Cette technique inspirée du contrepoint musical a permis à Paul Klee d’aligner les chefs d’œuvre à l’aquarelle au cours de l’année 1921, avec notamment :
Jardin sec et frais
Il me semble qu’une des originalités de Paul Klee a été, au lieu d'associer une couleur a tel ou tel instrument ou d’établir une synesthésie par correspondance entre la hauteur des notes de musique et la chaleur des tons, en utilisant toute la gamme colorée, de se reposer plutôt sur les contrastes de clarté et d’intensité, et, au lieu de se perdre dans les motifs complexes suggérés par l’air musical, de traiter le signal simple et dense que constitue telle ou telle surface colorée à l’égal d’un motif complexe en musique, pour le faire résonner comme on le fait dans un canon (je frime, je serais bien incapable de parler de musique en détail). Ainsi a-t-il pu penser résumer l’esprit de la fugue en un tableau simple, concis.
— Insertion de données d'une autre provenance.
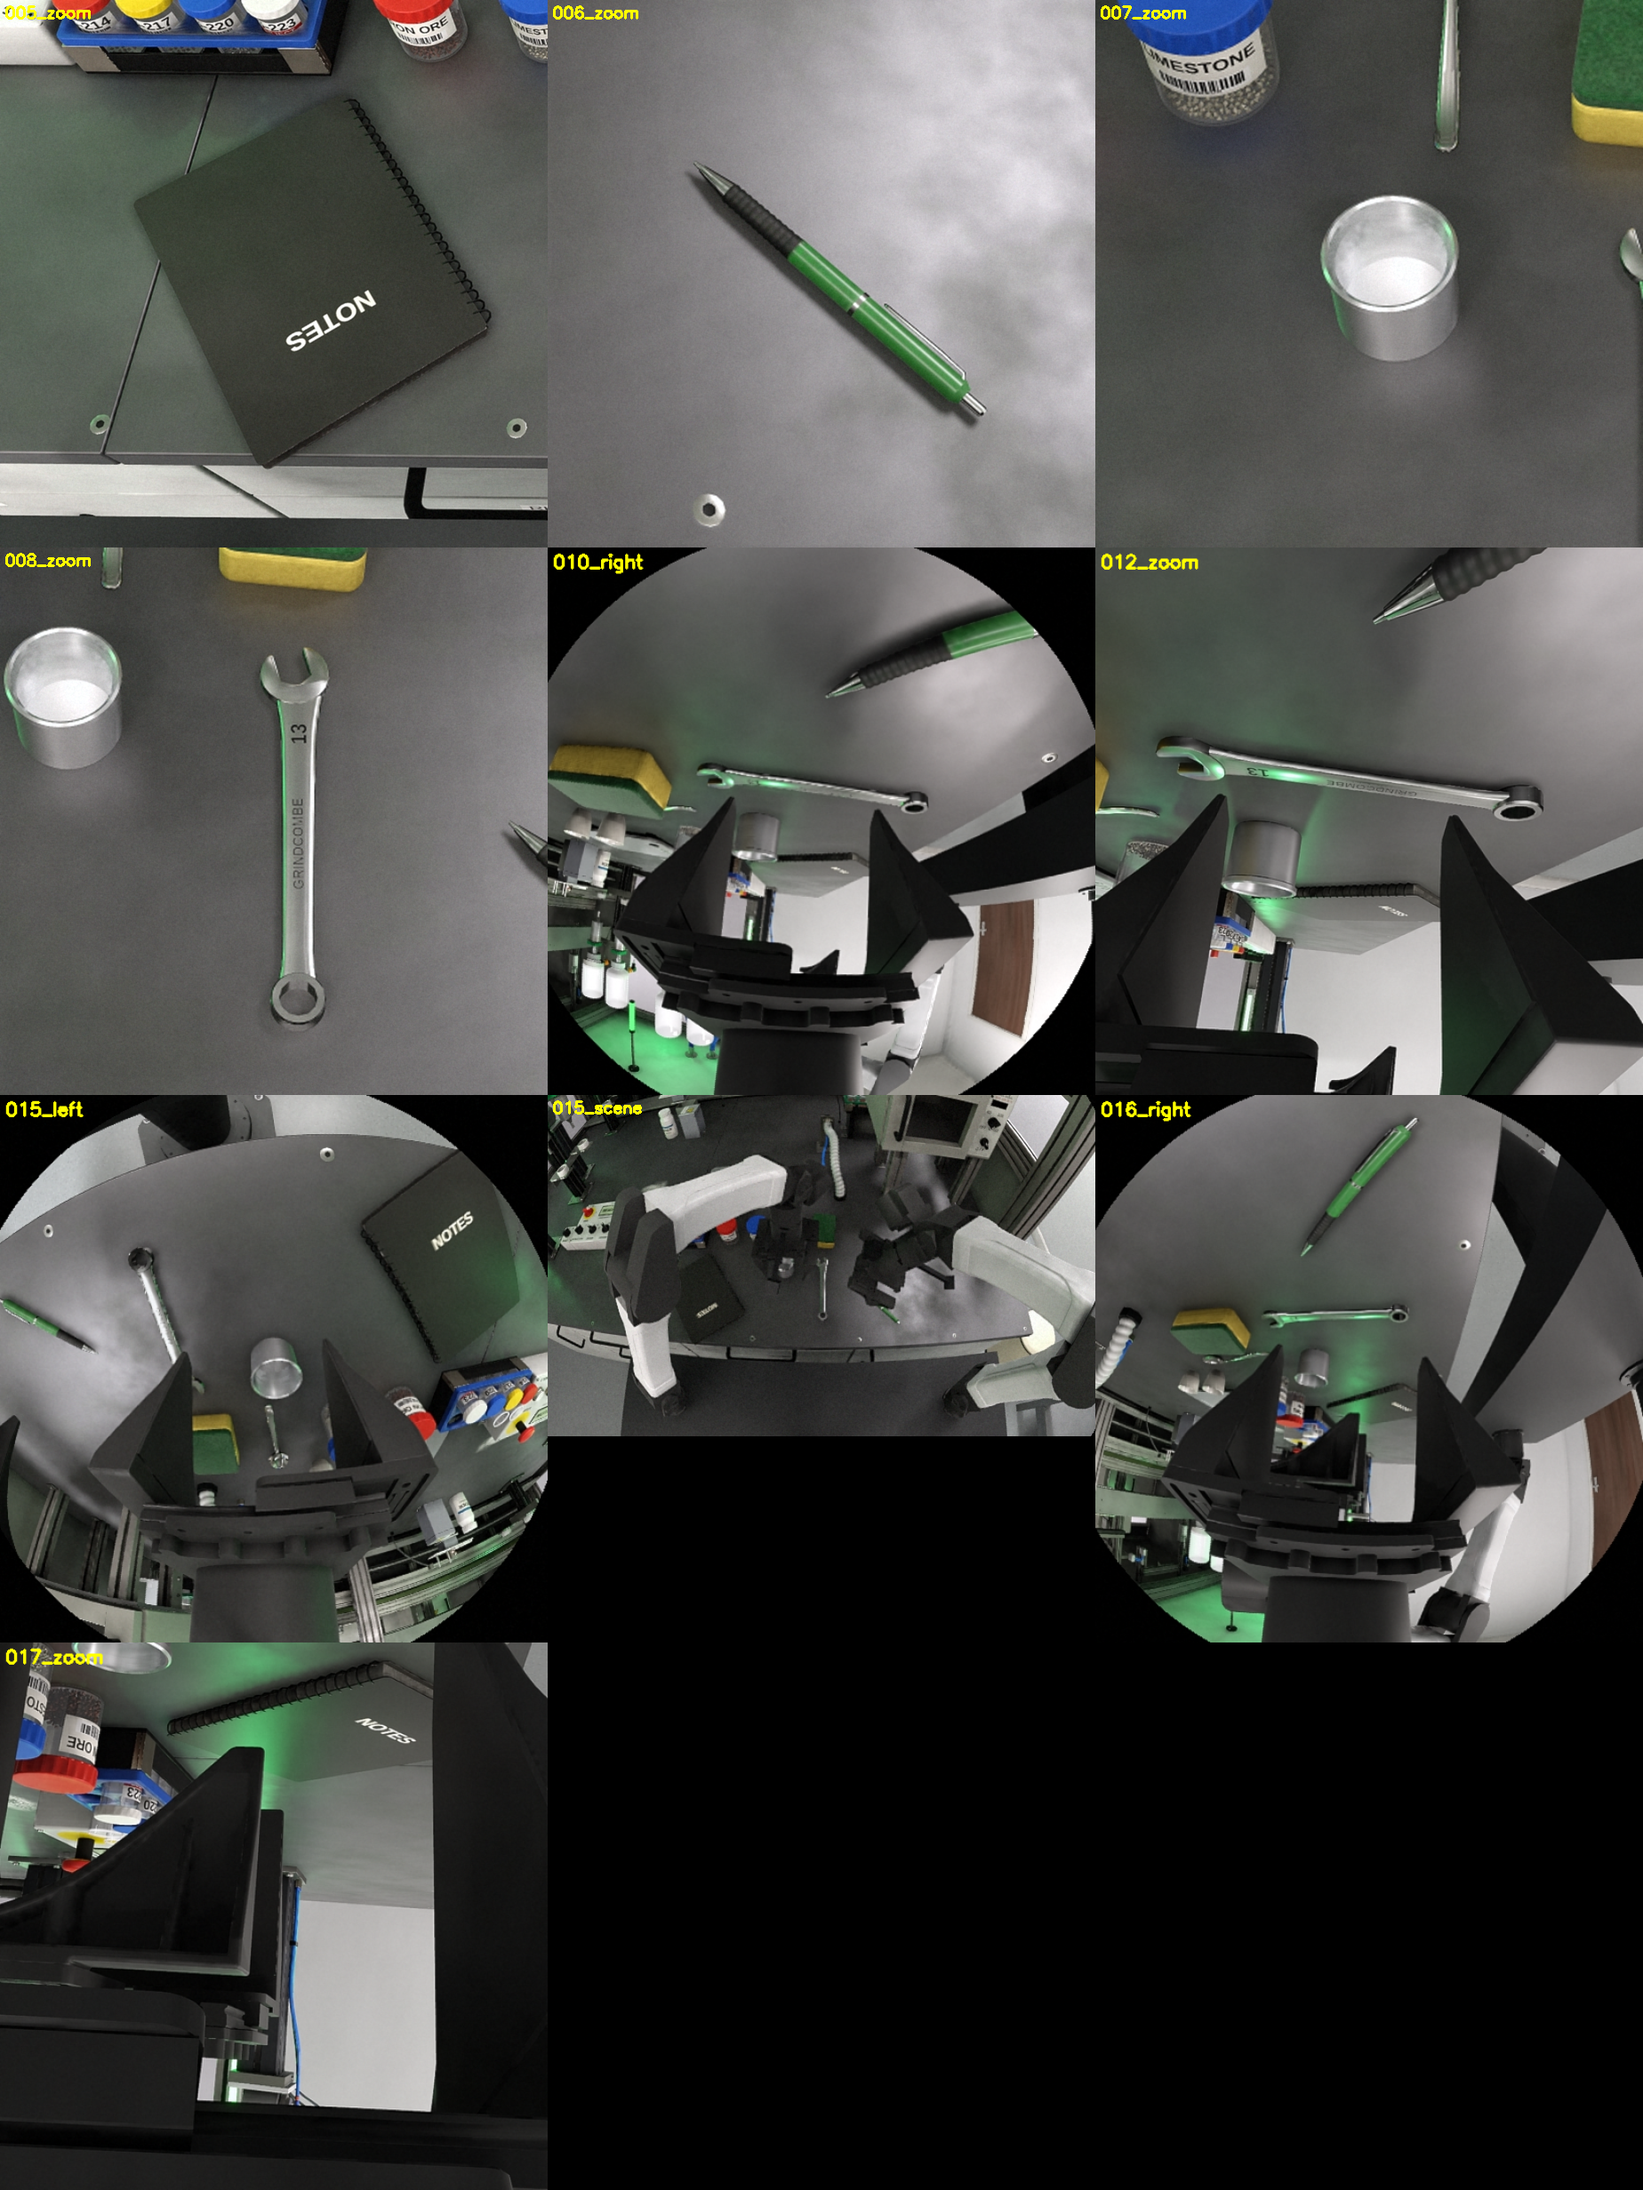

En cela, la source d’inspiration me semble tout aussi visuelle que sonore. Ceux qui ont déjà éprouvé du plaisir à contempler, au saut du lit, la petite image du soleil diffractée par les persiennes et se répercutant sur le mur, démultipliée, possèdent sans doute leur propre clé pour entrer dans cette partie de l’œuvre, que l’on peut apprécier sans être forcément féru de musique ou synesthète.
(A propos de synesthesies, on trouvera par ailleurs ici un article qui tente de faire le bilan de recherches diverses. Mais au fond la demarche de Klee semble assez eloignee de la synesthesie passive.)